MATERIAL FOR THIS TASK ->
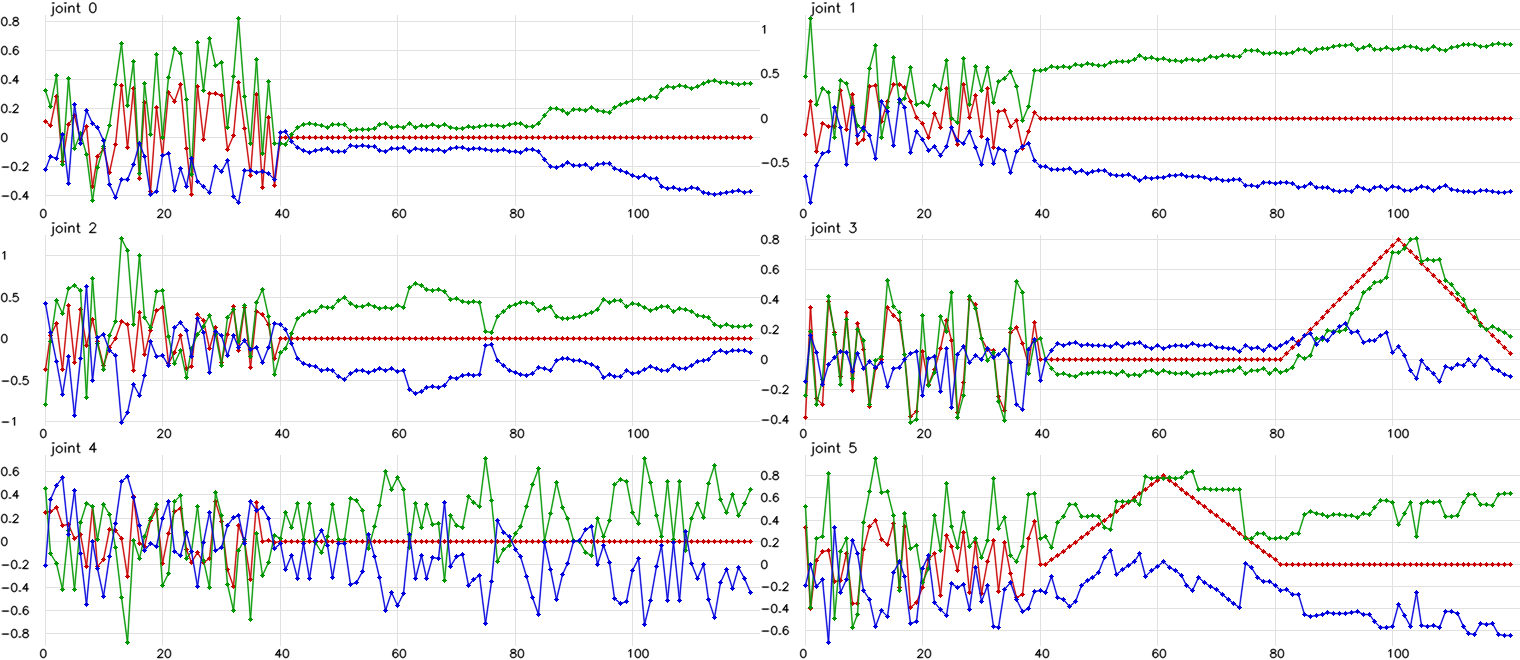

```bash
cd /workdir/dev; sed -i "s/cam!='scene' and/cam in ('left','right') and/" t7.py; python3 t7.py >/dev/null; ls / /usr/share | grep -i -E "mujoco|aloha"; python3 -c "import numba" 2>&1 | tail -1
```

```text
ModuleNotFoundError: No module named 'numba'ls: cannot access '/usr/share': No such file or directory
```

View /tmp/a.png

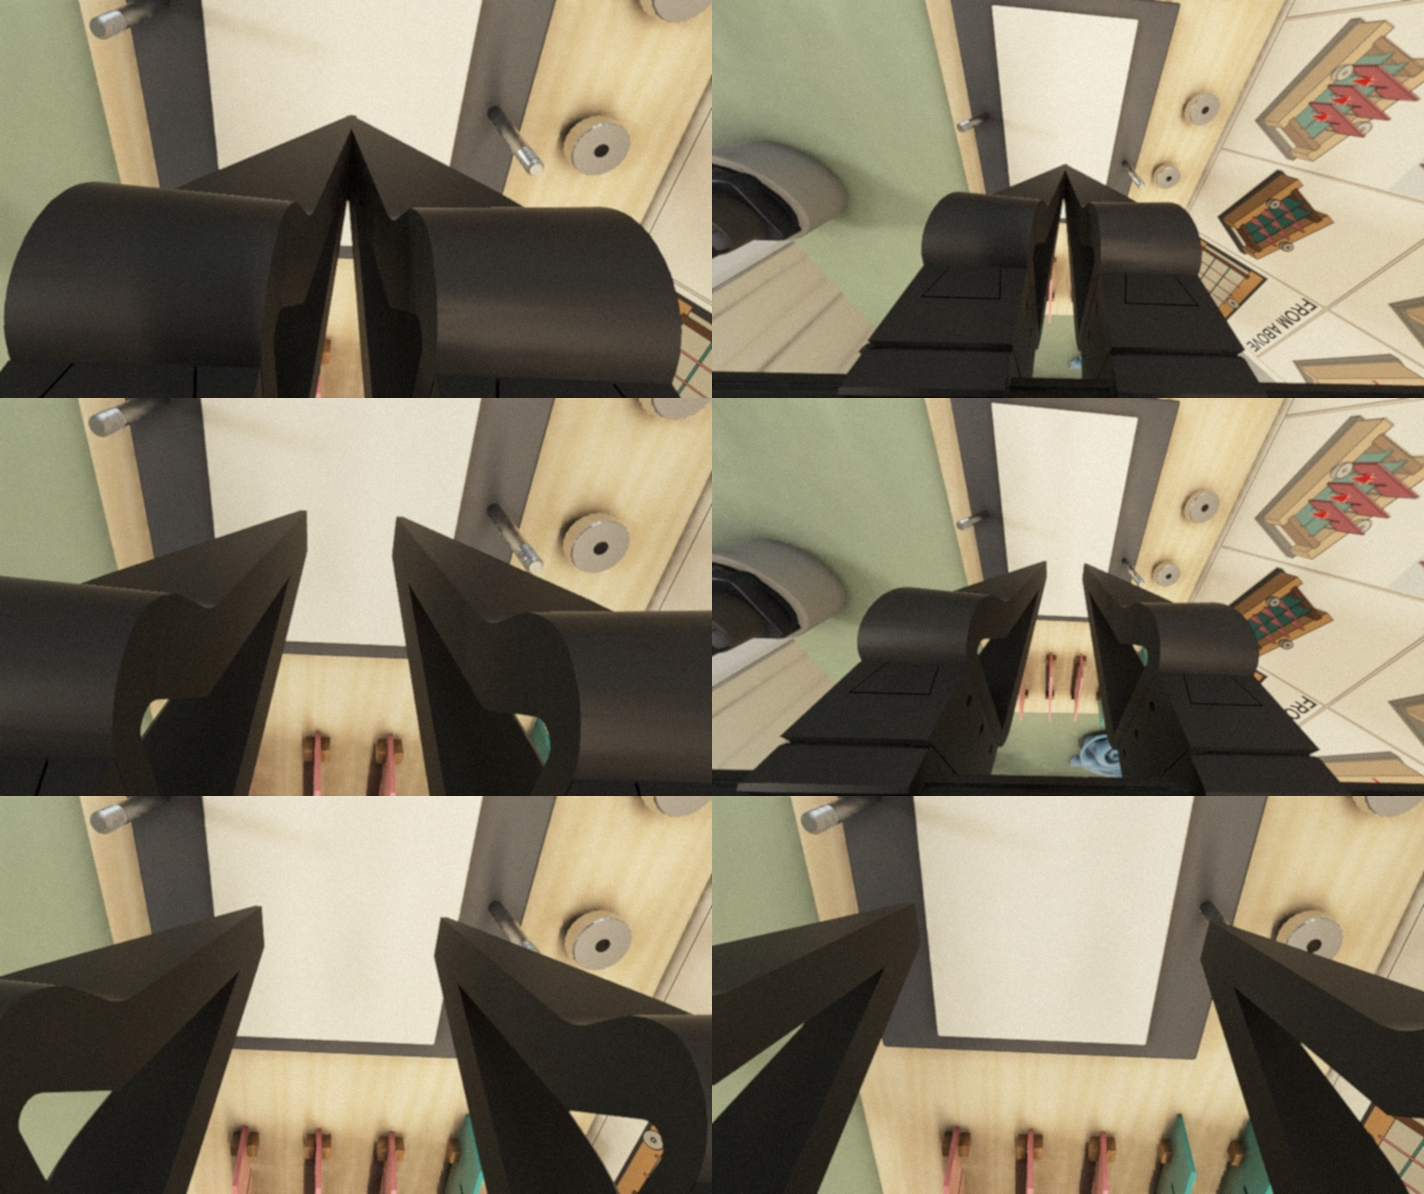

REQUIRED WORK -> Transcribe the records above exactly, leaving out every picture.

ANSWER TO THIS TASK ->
```bash
cd /workdir/dev; sed -i "s/cam!='scene' and/cam in ('left','right') and/" t7.py; python3 t7.py >/dev/null; ls / /usr/share | grep -i -E "mujoco|aloha"; python3 -c "import numba" 2>&1 | tail -1
```

```text
ModuleNotFoundError: No module named 'numba'ls: cannot access '/usr/share': No such file or directory
```

View /tmp/a.png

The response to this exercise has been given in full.